Energy XXI Bermuda (EXXI)
Much like IOC, EXXI is an independent oil and natural gas exploration and production company. The majority of itsbusiness is focused in the U.S. Gulf Coast and the Gulf of Mexico. EXXI's past acquisitions of certain Gulf of Mexico properties led to a significant increase in revenue, up to $1.3 billion in 2012, for a total gross profit of $976 million. The company's management team has been very effective, producing 25.77% Profit Margin, $37.08 Operating Margin, 10.19% ROA, and 28.55% ROE. Increased production and positive cash flows have gone a long way toward strengthening the company's balance sheet and reducing its debt, as EXXI has gone from being in the red to now having over $117 million in cash.
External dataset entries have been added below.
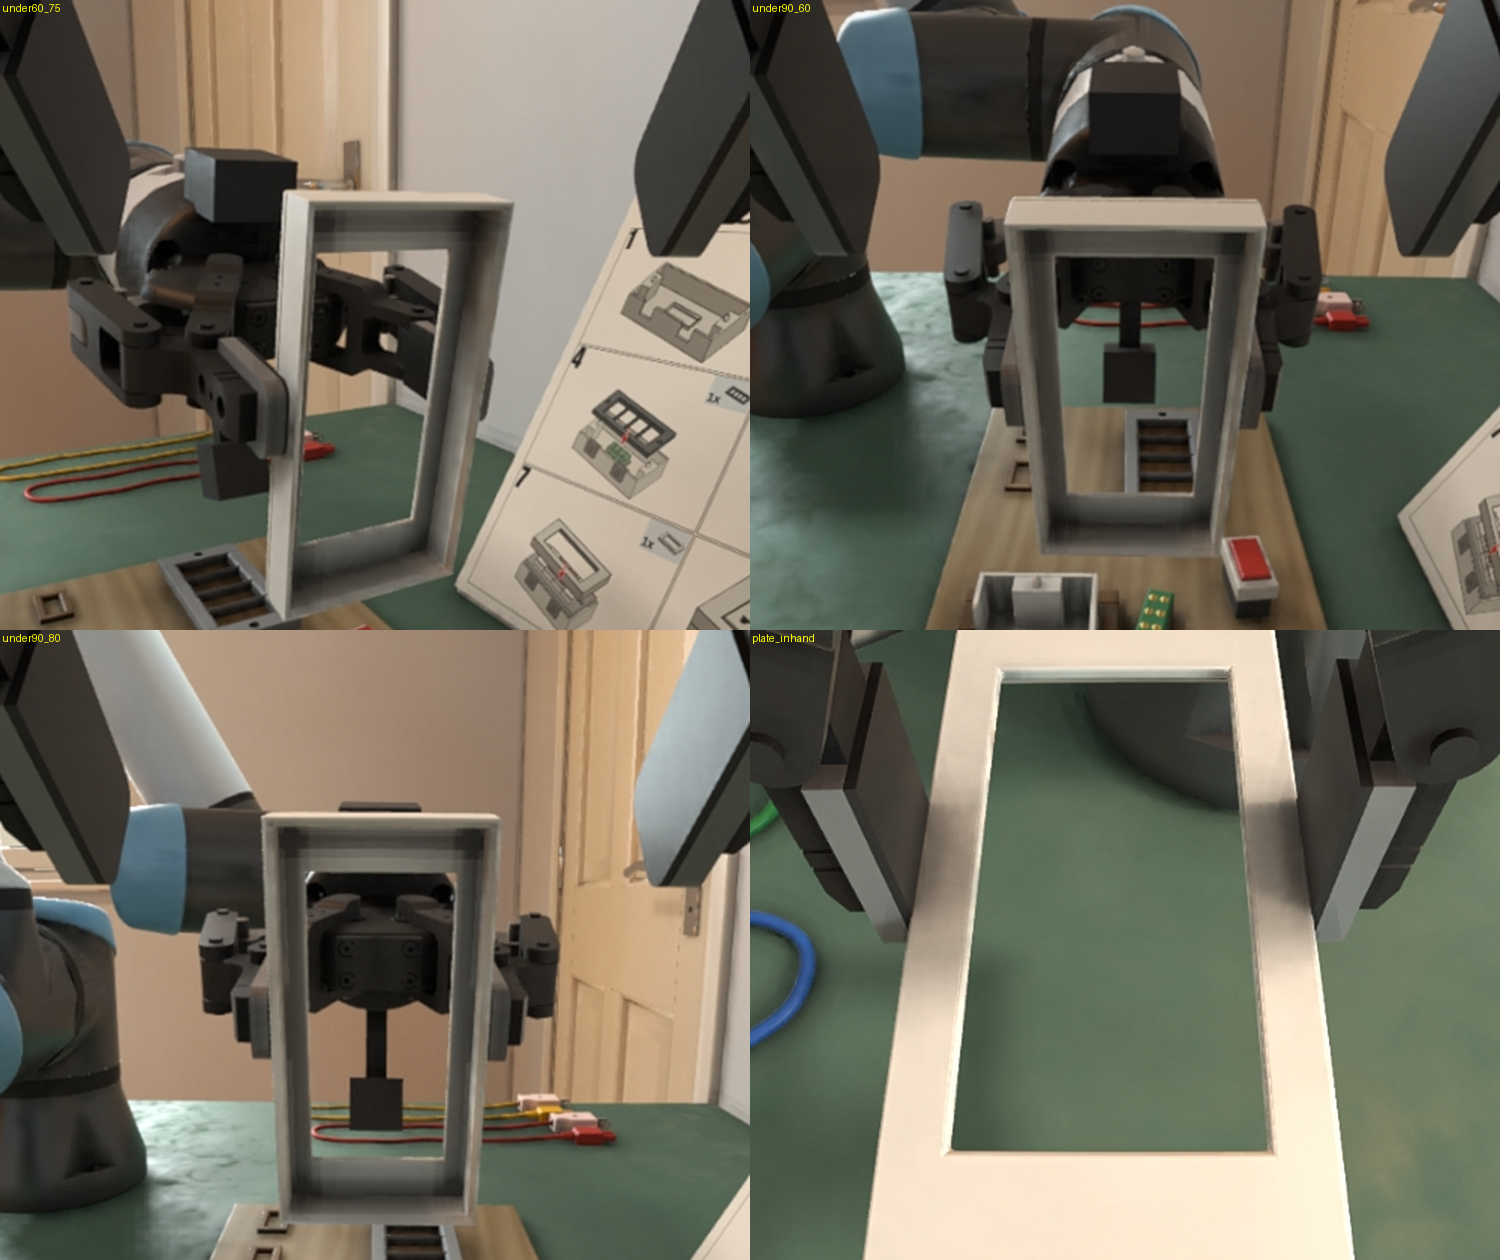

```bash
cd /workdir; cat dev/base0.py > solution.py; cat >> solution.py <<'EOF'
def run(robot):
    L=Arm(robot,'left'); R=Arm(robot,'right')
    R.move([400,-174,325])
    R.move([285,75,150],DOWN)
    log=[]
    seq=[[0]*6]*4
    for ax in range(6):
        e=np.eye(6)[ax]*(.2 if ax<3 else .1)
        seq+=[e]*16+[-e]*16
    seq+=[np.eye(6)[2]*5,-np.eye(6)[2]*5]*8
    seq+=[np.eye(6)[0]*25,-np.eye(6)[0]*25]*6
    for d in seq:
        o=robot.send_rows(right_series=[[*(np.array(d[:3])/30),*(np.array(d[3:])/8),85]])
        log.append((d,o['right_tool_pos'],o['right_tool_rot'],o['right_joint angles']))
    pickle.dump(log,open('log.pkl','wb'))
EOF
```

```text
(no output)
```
The stock holds a strong PEG Ratio of 0.97, and a strong P/S Ratio of 1.97. On top of this, 11 of 12 analysts have a Buy Rating for EXXI. We thought the future looked bright for EXXI a year ago, and after a strong 2012 campaign, things look even brighter for 2013 and beyond. We originally expected EXXI to rise 35% over the next 12 months. Currently trading at $33.26, EXXI is up 33.25% -- right on target with our expectations. When you add a 0.98% dividend, EXXI has been a solid energy play for investors.